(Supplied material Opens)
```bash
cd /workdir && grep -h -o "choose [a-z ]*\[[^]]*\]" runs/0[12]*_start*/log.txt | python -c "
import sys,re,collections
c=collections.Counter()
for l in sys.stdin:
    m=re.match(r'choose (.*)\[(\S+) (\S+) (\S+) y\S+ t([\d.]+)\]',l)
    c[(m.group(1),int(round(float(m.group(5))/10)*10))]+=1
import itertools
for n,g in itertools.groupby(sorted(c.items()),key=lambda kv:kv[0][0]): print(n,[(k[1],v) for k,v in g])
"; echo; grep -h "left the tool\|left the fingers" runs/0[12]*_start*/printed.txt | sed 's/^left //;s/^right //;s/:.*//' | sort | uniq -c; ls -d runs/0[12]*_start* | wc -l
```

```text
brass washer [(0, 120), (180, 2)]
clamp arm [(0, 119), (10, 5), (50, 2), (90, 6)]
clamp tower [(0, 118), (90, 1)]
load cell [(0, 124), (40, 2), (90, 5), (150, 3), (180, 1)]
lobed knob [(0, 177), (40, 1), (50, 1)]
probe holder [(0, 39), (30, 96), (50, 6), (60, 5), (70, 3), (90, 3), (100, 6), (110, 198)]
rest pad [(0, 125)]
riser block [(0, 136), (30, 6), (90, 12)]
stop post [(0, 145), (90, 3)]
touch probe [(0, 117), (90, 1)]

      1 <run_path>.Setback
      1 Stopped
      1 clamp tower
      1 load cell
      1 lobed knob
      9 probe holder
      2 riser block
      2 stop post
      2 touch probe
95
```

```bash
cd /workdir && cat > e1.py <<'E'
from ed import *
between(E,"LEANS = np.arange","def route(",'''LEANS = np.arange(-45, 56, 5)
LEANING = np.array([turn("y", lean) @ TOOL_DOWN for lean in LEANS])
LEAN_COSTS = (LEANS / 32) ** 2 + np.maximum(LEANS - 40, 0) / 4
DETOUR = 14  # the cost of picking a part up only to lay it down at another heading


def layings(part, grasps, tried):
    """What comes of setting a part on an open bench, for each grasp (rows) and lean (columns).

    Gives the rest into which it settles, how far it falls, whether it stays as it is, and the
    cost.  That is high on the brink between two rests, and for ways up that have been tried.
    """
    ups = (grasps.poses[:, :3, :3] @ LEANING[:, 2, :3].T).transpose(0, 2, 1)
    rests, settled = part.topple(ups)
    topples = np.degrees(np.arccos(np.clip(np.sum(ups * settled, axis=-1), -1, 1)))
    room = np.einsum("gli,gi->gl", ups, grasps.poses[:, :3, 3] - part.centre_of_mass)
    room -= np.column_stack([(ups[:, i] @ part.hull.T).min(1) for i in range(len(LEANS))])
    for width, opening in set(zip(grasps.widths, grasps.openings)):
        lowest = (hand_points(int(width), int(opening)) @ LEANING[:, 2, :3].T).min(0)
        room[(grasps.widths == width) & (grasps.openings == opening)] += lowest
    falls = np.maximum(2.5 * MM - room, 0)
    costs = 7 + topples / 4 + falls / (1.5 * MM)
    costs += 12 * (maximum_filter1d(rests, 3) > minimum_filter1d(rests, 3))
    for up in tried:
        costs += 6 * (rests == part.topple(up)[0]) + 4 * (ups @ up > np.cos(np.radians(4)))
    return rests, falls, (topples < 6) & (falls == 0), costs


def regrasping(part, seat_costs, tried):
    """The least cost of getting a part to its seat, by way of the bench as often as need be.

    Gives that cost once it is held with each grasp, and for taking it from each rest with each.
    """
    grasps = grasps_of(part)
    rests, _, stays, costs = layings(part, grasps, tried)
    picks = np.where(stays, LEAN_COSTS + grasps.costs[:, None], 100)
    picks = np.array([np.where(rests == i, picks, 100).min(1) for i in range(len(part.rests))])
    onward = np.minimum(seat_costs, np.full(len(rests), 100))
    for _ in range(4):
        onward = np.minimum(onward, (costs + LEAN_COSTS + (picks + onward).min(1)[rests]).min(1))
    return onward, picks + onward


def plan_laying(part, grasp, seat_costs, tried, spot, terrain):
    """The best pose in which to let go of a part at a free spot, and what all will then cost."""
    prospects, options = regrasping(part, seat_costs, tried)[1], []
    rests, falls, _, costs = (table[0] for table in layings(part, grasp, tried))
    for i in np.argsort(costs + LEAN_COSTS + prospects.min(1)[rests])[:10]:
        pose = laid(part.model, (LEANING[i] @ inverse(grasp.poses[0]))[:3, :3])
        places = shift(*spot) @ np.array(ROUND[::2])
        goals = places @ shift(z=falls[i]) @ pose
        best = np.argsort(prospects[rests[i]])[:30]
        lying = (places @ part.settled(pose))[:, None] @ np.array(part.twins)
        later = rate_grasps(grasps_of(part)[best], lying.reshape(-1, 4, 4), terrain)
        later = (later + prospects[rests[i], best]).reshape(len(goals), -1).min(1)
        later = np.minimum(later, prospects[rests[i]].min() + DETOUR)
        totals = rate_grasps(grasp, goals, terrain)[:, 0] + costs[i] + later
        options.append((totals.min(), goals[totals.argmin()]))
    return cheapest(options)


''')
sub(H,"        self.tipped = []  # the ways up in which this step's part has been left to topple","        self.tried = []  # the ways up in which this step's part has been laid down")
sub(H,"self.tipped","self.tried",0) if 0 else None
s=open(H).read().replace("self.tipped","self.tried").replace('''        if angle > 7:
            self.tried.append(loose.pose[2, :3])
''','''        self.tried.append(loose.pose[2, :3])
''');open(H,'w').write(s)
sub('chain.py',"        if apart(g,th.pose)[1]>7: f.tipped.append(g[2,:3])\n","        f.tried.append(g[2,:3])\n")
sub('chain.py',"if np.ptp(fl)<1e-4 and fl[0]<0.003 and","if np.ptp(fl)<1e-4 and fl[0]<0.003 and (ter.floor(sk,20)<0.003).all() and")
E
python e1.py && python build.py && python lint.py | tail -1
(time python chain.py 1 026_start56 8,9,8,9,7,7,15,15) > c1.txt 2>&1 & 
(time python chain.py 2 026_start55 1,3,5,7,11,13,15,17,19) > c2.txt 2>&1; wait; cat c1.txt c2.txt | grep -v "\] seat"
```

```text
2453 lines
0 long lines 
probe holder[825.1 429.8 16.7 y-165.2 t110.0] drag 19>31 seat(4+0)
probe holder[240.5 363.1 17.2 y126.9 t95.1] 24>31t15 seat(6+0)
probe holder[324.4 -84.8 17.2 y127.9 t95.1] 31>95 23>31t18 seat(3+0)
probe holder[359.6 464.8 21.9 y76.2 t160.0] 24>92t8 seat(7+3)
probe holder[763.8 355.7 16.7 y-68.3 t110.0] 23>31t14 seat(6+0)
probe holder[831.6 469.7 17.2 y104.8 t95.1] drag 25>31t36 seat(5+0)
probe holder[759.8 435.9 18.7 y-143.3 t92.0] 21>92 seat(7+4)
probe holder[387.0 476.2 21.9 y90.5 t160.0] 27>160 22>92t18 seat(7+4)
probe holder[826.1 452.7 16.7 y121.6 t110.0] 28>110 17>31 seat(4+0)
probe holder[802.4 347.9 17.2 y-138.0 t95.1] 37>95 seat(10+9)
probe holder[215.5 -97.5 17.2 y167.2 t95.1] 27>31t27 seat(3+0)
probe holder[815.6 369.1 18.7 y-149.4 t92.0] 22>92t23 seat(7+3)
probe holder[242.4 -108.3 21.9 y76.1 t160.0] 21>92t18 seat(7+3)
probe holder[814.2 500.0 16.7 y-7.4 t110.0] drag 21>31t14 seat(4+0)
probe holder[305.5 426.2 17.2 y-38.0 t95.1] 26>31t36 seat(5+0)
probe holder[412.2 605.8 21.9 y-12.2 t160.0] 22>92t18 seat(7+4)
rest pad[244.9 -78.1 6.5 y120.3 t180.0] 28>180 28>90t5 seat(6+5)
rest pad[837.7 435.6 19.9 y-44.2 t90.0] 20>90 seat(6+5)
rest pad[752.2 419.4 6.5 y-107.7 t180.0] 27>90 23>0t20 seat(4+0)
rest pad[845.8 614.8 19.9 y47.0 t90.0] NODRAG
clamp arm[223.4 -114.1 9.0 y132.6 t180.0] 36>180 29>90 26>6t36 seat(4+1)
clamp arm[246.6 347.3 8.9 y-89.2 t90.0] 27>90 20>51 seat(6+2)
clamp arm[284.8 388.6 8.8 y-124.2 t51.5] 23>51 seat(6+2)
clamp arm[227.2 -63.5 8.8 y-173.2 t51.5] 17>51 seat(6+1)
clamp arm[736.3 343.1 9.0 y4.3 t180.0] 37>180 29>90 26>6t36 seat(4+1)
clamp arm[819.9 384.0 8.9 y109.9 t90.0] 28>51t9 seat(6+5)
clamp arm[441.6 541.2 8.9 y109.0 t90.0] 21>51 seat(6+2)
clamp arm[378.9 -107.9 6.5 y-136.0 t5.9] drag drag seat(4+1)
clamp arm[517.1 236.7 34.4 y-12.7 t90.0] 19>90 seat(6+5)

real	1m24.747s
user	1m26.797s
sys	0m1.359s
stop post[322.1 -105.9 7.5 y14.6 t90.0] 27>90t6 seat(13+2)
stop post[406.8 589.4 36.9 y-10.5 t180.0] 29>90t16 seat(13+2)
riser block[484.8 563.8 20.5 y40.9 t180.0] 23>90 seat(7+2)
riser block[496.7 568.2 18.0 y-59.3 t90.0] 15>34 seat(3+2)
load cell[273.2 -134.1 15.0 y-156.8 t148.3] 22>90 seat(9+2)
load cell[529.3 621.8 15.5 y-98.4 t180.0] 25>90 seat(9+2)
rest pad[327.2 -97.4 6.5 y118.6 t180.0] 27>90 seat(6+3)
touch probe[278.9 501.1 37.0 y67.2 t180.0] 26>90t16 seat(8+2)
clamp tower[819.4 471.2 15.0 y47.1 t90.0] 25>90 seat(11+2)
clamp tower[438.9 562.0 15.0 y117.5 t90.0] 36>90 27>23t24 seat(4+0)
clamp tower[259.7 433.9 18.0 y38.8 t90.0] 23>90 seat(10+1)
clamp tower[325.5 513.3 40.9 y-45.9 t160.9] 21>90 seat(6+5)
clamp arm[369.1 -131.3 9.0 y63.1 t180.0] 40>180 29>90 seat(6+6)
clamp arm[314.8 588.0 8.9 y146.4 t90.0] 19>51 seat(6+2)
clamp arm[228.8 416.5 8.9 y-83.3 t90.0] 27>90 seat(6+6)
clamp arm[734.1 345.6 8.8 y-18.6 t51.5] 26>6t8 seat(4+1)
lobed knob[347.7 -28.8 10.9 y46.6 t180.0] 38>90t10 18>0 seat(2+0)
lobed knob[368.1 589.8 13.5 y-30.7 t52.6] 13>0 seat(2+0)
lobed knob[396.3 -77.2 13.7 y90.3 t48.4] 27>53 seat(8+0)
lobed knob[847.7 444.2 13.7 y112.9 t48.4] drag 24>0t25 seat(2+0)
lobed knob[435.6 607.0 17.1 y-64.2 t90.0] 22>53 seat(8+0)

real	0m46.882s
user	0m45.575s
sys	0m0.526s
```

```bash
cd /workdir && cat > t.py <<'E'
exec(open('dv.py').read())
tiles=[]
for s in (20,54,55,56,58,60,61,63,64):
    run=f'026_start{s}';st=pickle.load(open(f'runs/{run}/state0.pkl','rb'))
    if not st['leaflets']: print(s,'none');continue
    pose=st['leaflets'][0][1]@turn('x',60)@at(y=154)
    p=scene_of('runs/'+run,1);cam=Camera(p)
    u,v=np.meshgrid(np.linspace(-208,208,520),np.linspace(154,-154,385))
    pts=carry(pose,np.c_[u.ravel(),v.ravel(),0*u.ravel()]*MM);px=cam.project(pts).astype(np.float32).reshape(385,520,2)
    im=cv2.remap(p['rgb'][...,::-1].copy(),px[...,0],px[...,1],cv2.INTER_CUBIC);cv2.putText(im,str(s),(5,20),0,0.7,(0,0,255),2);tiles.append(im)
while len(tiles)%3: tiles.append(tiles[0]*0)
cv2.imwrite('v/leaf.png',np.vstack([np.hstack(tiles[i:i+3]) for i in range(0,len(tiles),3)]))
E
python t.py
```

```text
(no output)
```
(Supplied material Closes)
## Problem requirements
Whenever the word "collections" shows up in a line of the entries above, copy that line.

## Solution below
import sys,re,collections
c=collections.Counter()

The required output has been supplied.